Fragile X Disorders

Fragile X Premutation

Background and Prevalence

The Fragile X premutation may also present with a spectrum of disorders related to the fragile X gene, FMR1. Estimated frequencies of individuals carrying the premutation are approximately 1:850 males and 1:300 females.

Cause

Similar to fragile X syndrome, the fragile X premutation results from a mutation in the FMR1 gene, in which 55-200 CGG repeats are present. Individuals who have the premutation are commonly referred to as premutation “carriers.” Female premutation carriers are at risk of having the number of CGG repeats expand when passing on the gene mutation to a child. 

Symptoms

There are three well-characterized conditions, Fragile X Tremor Ataxia Syndrome (FXTAS), Fragile X Premature Ovarian Insufficiency (FXPOI), and most recently, Fragile X-Associated Neuropsychiatric Disorders (FXAND) that have been associated with the premutation, in addition to a wide spectrum of other medical, reproductive, cognitive, and psychiatric features, primarily in females, suggested to be associated with premutation in the FMR1 gene.

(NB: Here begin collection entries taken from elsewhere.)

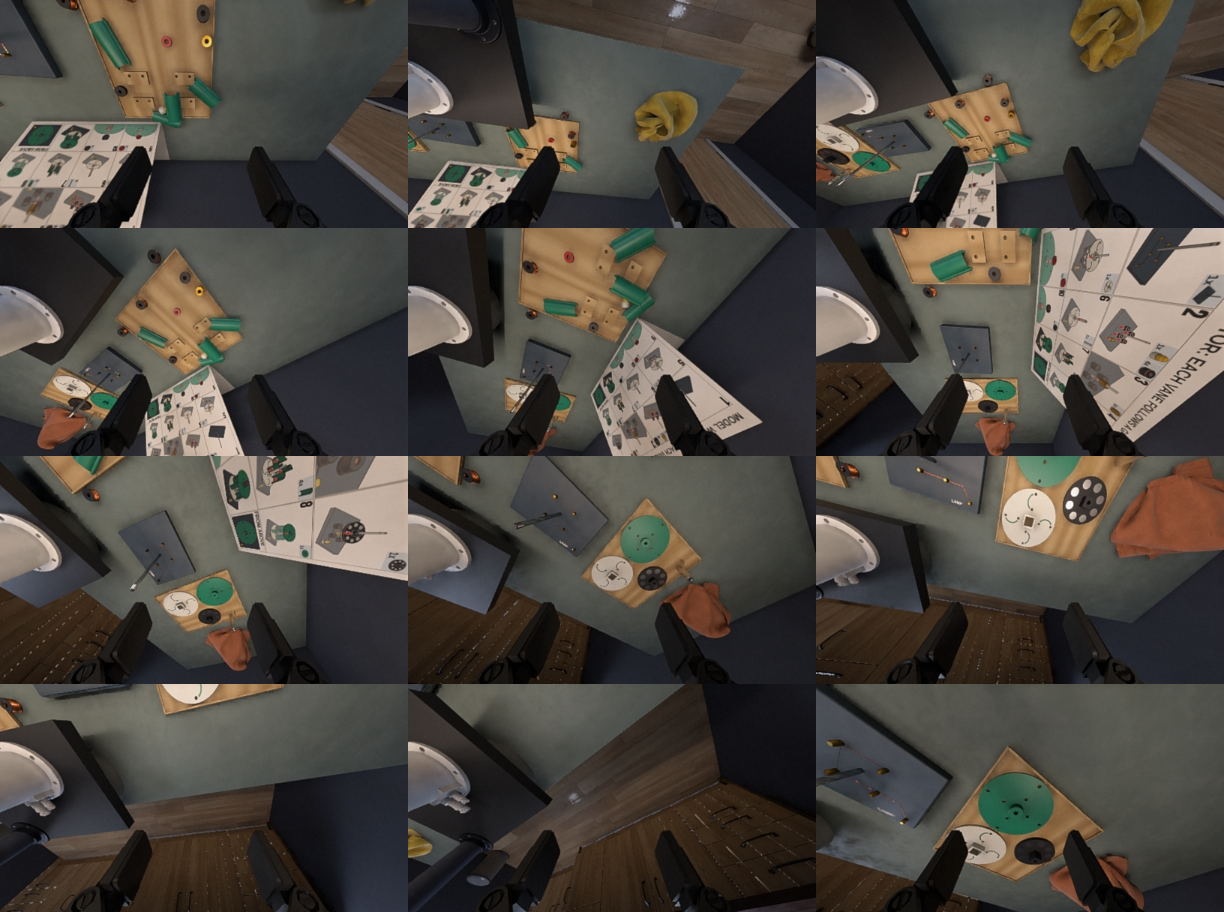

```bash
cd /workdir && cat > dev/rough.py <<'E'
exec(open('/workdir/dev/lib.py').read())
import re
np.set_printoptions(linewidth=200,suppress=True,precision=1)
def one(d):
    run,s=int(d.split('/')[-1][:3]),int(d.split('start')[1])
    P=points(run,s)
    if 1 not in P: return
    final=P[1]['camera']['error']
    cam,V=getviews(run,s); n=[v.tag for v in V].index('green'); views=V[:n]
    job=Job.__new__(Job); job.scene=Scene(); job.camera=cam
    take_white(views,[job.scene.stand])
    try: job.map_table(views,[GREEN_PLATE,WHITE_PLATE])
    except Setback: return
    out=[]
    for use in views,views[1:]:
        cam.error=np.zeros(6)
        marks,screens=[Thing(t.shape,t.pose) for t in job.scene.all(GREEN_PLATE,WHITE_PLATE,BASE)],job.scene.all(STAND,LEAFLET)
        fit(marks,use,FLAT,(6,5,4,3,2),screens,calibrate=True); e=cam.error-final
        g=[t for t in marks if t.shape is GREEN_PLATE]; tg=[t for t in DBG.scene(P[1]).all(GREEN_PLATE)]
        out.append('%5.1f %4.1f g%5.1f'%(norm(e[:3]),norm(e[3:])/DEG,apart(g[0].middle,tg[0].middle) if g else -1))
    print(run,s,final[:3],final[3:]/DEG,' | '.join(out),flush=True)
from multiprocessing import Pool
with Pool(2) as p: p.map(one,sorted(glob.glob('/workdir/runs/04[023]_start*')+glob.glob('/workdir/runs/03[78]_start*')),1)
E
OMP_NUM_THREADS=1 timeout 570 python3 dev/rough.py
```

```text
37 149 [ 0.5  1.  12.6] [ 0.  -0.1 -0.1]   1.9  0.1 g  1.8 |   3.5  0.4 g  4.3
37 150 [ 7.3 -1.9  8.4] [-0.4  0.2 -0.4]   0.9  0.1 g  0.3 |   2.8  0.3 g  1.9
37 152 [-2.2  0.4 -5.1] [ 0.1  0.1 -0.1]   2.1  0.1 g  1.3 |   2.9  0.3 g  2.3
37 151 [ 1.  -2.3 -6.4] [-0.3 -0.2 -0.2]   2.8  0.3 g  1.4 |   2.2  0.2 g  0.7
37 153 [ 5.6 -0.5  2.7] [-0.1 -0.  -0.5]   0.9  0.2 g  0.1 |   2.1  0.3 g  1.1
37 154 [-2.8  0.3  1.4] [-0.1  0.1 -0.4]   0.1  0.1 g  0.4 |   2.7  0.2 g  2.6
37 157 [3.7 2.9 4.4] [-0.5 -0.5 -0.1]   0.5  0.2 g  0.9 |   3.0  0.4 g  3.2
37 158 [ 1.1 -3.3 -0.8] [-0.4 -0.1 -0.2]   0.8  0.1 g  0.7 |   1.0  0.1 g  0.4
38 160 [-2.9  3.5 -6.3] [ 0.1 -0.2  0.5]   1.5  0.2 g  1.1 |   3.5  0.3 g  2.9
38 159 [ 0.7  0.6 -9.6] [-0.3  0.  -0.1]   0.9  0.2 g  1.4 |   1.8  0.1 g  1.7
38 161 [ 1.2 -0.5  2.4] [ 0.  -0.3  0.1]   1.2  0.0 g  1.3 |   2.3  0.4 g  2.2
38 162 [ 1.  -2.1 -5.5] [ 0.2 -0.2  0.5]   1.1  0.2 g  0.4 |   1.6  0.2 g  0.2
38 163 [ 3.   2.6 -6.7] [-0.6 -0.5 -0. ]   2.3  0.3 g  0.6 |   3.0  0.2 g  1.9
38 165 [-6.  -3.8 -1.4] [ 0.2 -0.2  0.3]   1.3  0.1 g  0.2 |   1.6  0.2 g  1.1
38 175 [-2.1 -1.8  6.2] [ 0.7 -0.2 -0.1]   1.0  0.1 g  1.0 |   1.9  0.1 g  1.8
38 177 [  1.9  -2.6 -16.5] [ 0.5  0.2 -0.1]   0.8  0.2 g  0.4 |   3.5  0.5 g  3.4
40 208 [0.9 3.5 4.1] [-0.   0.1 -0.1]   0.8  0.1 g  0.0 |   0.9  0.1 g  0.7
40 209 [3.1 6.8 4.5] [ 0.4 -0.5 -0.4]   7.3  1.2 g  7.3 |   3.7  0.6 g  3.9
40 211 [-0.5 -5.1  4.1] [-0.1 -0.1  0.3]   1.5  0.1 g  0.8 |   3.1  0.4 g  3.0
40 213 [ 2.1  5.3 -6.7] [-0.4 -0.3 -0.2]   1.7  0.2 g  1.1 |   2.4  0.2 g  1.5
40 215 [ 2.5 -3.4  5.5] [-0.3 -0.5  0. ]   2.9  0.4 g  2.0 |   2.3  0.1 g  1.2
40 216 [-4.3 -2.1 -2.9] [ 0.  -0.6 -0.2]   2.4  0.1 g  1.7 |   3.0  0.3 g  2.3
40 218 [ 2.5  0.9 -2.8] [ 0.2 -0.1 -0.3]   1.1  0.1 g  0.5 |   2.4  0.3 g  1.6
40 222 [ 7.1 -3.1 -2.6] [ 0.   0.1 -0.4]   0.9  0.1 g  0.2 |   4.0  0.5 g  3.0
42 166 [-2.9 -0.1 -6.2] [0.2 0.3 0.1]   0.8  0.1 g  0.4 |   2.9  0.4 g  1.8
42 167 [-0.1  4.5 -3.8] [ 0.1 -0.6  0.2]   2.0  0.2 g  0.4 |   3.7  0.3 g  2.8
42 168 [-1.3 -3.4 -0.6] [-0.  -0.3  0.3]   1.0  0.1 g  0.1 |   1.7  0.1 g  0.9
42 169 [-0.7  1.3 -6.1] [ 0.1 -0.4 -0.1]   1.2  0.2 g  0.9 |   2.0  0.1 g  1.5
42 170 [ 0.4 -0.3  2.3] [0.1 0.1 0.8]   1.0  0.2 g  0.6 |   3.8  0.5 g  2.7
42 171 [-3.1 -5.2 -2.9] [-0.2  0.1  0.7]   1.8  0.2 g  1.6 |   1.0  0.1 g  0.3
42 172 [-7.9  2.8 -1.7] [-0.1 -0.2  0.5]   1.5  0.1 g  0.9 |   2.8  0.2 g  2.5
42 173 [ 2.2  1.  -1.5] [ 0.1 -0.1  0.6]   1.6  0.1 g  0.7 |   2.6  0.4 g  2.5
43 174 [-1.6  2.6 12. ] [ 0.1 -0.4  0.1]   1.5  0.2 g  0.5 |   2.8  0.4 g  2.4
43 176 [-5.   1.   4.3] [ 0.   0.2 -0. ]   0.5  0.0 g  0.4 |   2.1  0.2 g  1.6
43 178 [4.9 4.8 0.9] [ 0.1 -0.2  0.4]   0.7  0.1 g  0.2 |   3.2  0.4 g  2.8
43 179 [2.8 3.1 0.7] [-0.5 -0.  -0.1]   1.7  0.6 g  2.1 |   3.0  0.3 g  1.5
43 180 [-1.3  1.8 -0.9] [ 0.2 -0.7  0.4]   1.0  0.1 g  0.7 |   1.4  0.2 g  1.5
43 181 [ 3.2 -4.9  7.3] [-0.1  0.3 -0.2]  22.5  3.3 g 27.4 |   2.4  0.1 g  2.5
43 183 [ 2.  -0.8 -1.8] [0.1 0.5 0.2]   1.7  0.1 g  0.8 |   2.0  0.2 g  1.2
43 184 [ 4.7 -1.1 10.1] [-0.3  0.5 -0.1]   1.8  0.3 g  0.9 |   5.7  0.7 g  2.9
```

Cognitive abilities are often within the normal range and may be associated with learning disabilities and/or executive functioning problems.  Psychological problems, such as anxiety and depression, are relatively common among individuals with the premutation.

Treatment

As with fragile X syndrome, there is no cure for the fragile X premutation. Given that symptoms of the premutation are highly variable and can change of time, we recommend adult patients with the premutation be evaluated in our premutation carrier clinic at the University Hospital to determine if further evaluation of cognitive, behavioral, or psychological problems associated with the premutation would be helpful and direct treatments, when available. Several web sites, including the National Fragile X Foundation (fragilex.org) provide information about disorders related to mutations of the FMR1 gene.